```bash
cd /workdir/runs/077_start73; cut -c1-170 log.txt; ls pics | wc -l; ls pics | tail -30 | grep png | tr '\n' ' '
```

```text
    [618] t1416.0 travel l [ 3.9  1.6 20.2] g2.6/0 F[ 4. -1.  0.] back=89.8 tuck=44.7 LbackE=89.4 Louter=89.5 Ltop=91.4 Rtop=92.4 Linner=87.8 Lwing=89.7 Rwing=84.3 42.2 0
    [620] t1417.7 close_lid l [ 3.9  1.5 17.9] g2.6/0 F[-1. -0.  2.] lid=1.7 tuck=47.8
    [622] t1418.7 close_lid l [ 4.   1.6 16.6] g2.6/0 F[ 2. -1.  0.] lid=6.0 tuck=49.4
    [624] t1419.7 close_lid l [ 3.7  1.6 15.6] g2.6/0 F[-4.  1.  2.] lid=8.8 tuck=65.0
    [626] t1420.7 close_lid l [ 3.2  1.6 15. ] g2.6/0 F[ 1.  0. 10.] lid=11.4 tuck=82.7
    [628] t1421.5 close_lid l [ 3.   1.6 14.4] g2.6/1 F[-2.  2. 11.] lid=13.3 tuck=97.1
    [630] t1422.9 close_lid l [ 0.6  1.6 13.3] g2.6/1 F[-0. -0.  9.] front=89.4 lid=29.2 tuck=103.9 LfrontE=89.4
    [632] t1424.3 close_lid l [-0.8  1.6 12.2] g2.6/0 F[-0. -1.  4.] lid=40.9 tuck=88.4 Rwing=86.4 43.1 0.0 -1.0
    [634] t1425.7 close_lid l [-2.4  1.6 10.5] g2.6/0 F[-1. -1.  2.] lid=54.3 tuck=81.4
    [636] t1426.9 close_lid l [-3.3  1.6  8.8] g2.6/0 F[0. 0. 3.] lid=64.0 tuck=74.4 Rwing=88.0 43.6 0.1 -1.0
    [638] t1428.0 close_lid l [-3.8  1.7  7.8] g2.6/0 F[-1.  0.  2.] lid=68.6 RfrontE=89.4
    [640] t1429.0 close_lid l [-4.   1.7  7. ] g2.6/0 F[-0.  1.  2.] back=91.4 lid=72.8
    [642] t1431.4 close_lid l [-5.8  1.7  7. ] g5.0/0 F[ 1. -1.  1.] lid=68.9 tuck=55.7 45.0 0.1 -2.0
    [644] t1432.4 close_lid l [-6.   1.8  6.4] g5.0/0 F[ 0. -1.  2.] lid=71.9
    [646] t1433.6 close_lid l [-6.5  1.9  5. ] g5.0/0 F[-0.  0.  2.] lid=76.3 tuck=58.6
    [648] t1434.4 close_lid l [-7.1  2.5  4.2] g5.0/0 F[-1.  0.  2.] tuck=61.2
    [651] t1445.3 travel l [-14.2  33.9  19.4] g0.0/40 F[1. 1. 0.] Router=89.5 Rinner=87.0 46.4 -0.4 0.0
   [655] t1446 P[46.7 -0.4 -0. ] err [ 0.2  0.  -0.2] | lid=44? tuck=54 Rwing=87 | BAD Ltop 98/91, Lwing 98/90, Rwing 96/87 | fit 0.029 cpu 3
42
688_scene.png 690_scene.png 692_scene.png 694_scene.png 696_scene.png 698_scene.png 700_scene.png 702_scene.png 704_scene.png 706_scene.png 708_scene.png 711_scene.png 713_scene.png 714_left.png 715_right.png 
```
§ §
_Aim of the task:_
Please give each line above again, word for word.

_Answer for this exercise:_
```bash
cd /workdir/runs/077_start73; cut -c1-170 log.txt; ls pics | wc -l; ls pics | tail -30 | grep png | tr '\n' ' '
```

```text
    [618] t1416.0 travel l [ 3.9  1.6 20.2] g2.6/0 F[ 4. -1.  0.] back=89.8 tuck=44.7 LbackE=89.4 Louter=89.5 Ltop=91.4 Rtop=92.4 Linner=87.8 Lwing=89.7 Rwing=84.3 42.2 0
    [620] t1417.7 close_lid l [ 3.9  1.5 17.9] g2.6/0 F[-1. -0.  2.] lid=1.7 tuck=47.8
    [622] t1418.7 close_lid l [ 4.   1.6 16.6] g2.6/0 F[ 2. -1.  0.] lid=6.0 tuck=49.4
    [624] t1419.7 close_lid l [ 3.7  1.6 15.6] g2.6/0 F[-4.  1.  2.] lid=8.8 tuck=65.0
    [626] t1420.7 close_lid l [ 3.2  1.6 15. ] g2.6/0 F[ 1.  0. 10.] lid=11.4 tuck=82.7
    [628] t1421.5 close_lid l [ 3.   1.6 14.4] g2.6/1 F[-2.  2. 11.] lid=13.3 tuck=97.1
    [630] t1422.9 close_lid l [ 0.6  1.6 13.3] g2.6/1 F[-0. -0.  9.] front=89.4 lid=29.2 tuck=103.9 LfrontE=89.4
    [632] t1424.3 close_lid l [-0.8  1.6 12.2] g2.6/0 F[-0. -1.  4.] lid=40.9 tuck=88.4 Rwing=86.4 43.1 0.0 -1.0
    [634] t1425.7 close_lid l [-2.4  1.6 10.5] g2.6/0 F[-1. -1.  2.] lid=54.3 tuck=81.4
    [636] t1426.9 close_lid l [-3.3  1.6  8.8] g2.6/0 F[0. 0. 3.] lid=64.0 tuck=74.4 Rwing=88.0 43.6 0.1 -1.0
    [638] t1428.0 close_lid l [-3.8  1.7  7.8] g2.6/0 F[-1.  0.  2.] lid=68.6 RfrontE=89.4
    [640] t1429.0 close_lid l [-4.   1.7  7. ] g2.6/0 F[-0.  1.  2.] back=91.4 lid=72.8
    [642] t1431.4 close_lid l [-5.8  1.7  7. ] g5.0/0 F[ 1. -1.  1.] lid=68.9 tuck=55.7 45.0 0.1 -2.0
    [644] t1432.4 close_lid l [-6.   1.8  6.4] g5.0/0 F[ 0. -1.  2.] lid=71.9
    [646] t1433.6 close_lid l [-6.5  1.9  5. ] g5.0/0 F[-0.  0.  2.] lid=76.3 tuck=58.6
    [648] t1434.4 close_lid l [-7.1  2.5  4.2] g5.0/0 F[-1.  0.  2.] tuck=61.2
    [651] t1445.3 travel l [-14.2  33.9  19.4] g0.0/40 F[1. 1. 0.] Router=89.5 Rinner=87.0 46.4 -0.4 0.0
   [655] t1446 P[46.7 -0.4 -0. ] err [ 0.2  0.  -0.2] | lid=44? tuck=54 Rwing=87 | BAD Ltop 98/91, Lwing 98/90, Rwing 96/87 | fit 0.029 cpu 3
42
688_scene.png 690_scene.png 692_scene.png 694_scene.png 696_scene.png 698_scene.png 700_scene.png 702_scene.png 704_scene.png 706_scene.png 708_scene.png 711_scene.png 713_scene.png 714_left.png 715_right.png 
```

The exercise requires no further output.